I’ve dug further into this, and this problem is serious. It turns out it has nothing to do with replication; the query that pt-table-checksum is using to calculate chunk checksums is flawed.
The checksum query, as extracted from a binary log, is:
SELECT ‘schema name’, ‘table name’, ‘1’, NULL, NULL, NULL, COUNT(*) AS cnt, COALESCE(LOWER(CONV(BIT_XOR(CAST(CRC32(CONCAT_WS(’ #', id)) AS UNSIGNED)), 10, 16)), 0) AS crc FROM schema.table;
Now, let’s look at a sample table. Let’s say it has this set of rows on server 1:
±—±-------±-------------±-----------+
| id | lbc_id | rebill_depth | percentage |
±—±-------±-------------±-----------+
| 21 | 1 | 1 | 100 |
| 23 | 1 | 2 | 100 |
| 25 | 1 | 3 | 100 |
| 27 | 1 | 4 | 100 |
| 29 | 1 | 5 | 100 |
±—±-------±-------------±-----------+
And this set on server 2:
±—±-------±-------------±-----------+
| id | lbc_id | rebill_depth | percentage |
±—±-------±-------------±-----------+
| 21 | 1 | 1 | 100 |
| 22 | 1 | 2 | 100 |
| 24 | 1 | 3 | 100 |
| 26 | 1 | 4 | 100 |
| 28 | 1 | 5 | 100 |
±—±-------±-------------±-----------+
Notice that the data values are the same, but the row IDs are different.

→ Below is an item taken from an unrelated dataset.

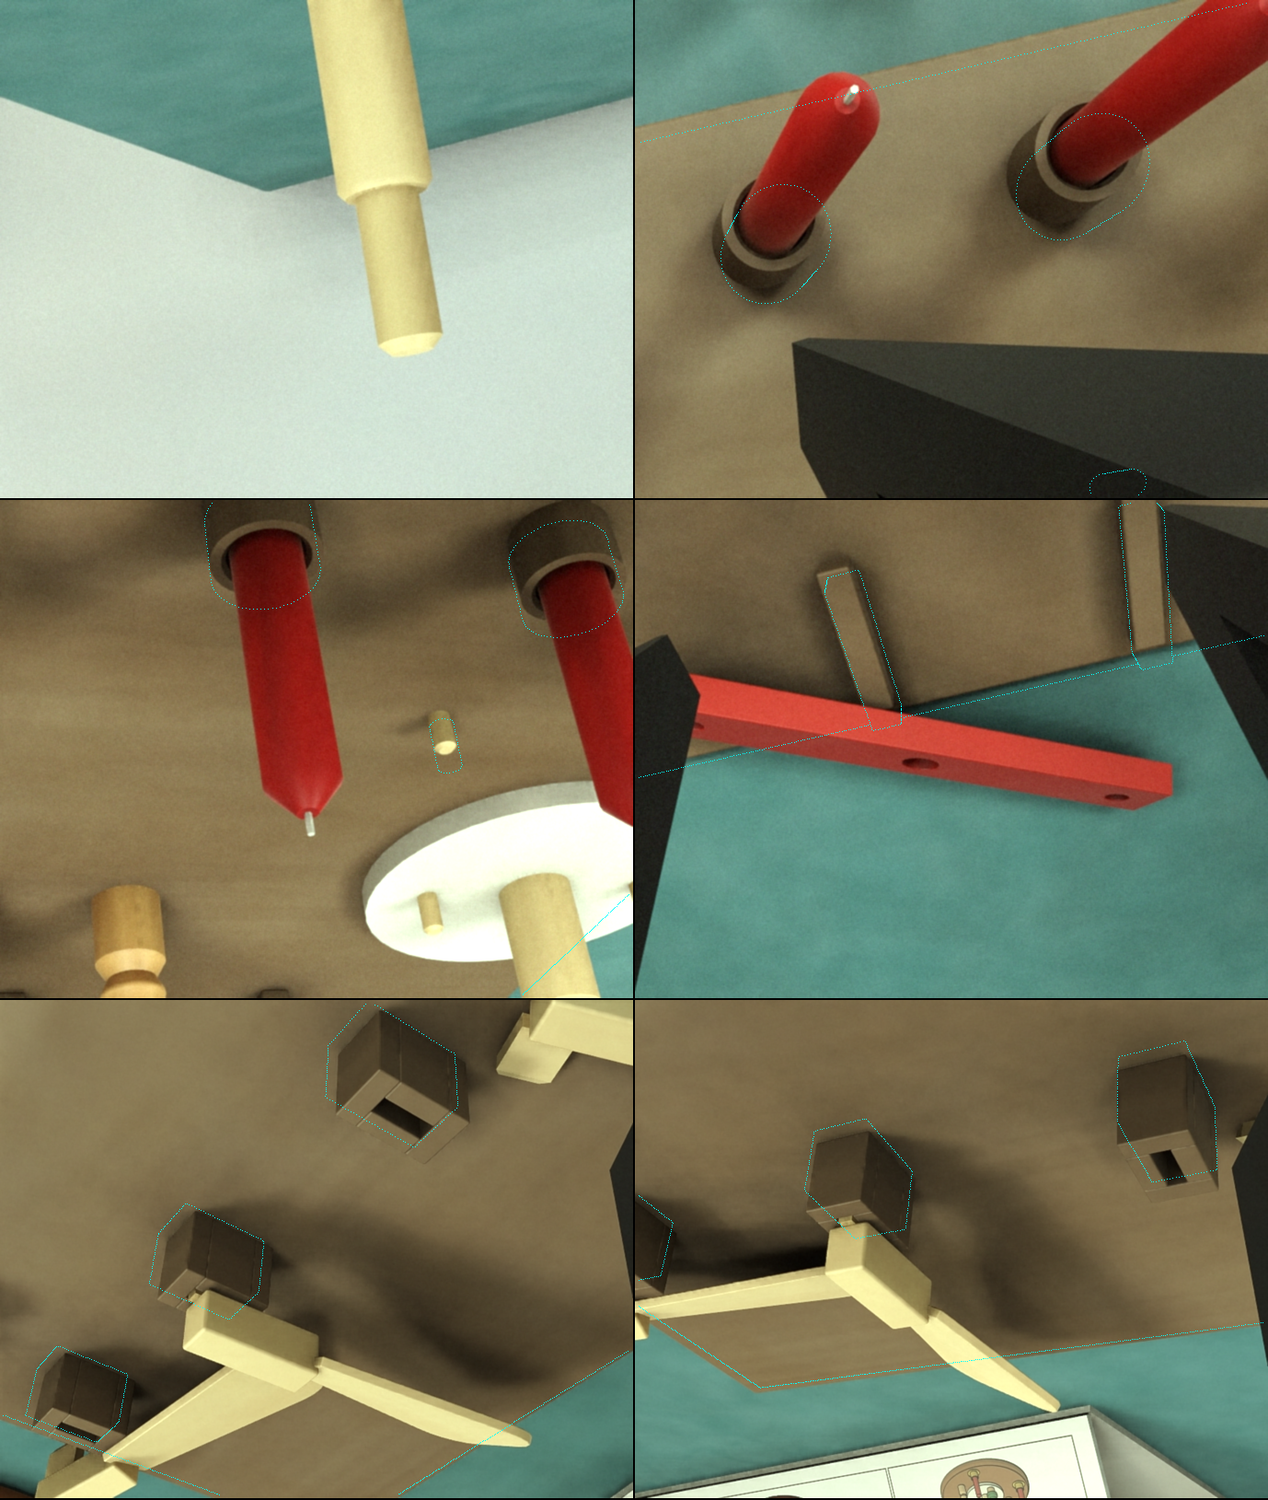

Now, let’s take that query starting from the inside. We’ll skip a few steps and go as far as select CAST(CRC32(CONCAT_WS(‘#’, id)) AS UNSIGNED) FROM schema.table.
Server 1:
±----------------------------------------------+
| CAST(CRC32(CONCAT_WS(‘#’, id)) AS UNSIGNED) |
±----------------------------------------------+
| 4252452532 |
| 326707096 |
| 4196041389 |
| 336913281 |
| 4088188550 |
±----------------------------------------------+
Server 2:
±----------------------------------------------+
| CAST(CRC32(CONCAT_WS(‘#’, id)) AS UNSIGNED) |
±----------------------------------------------+
| 4252452532 |
| 1685985038 |
| 2367533627 |
| 1662243607 |
| 2225864208 |
±----------------------------------------------+
OK, this is as we expect. The first row checksum matches, and the remaining four don’t. So now let’s go out one set of braces and perform the BIT_XOR.
Server 1:
±-------------------------------------------------------+
| BIT_XOR(CAST(CRC32(CONCAT_WS(‘#’, id)) AS UNSIGNED)) |
±-------------------------------------------------------+
| 4088188550 |
±-------------------------------------------------------+
Server 2:
±-------------------------------------------------------+
| BIT_XOR(CAST(CRC32(CONCAT_WS(‘#’, id)) AS UNSIGNED)) |
±-------------------------------------------------------+
| 4088188550 |
±-------------------------------------------------------+
Ummmmmmmmmmmm… Houston, WE HAVE A PROBLEM.
I note that CRC32 is being used here, and pt-table-checksum itself warns that CRC32 “is too prone to hash collisions”. But CRC32 is not the problem here. We are getting distinct sets of checksums out of CRC32. The problem is that we are getting distinct sets of CRC32 checksums that BIT_XOR to the same result. And from then on, everything outside that BIT_XOR doesn’t matter.
As a footnote, if we compare only the first FOUR rows of the table, we get different BIT_XOR results as we expect we should. But with five rows, the data values turn out to be just right to return the same BIT_XOR for both sets of rows. BIT-XOR is effectively being used here as a hash function itself, and it is a terribly, terribly weak one.
This is JUST ONE example table for which this occurs. The customer I am working with has numerous such tables.
It should also be noted that using a stronger hash function such as MD5 or murmur will GREATLY REDUCE the chance of a BIT_XOR collision, but will not eliminate it. But it is vital to understand that it is not actually the “real” hash function that is the weakness being demonstrated here — it is the XOR used as a hash function. It should also be noted that the smaller the number of rows in the table, the more likely an XOR collision is.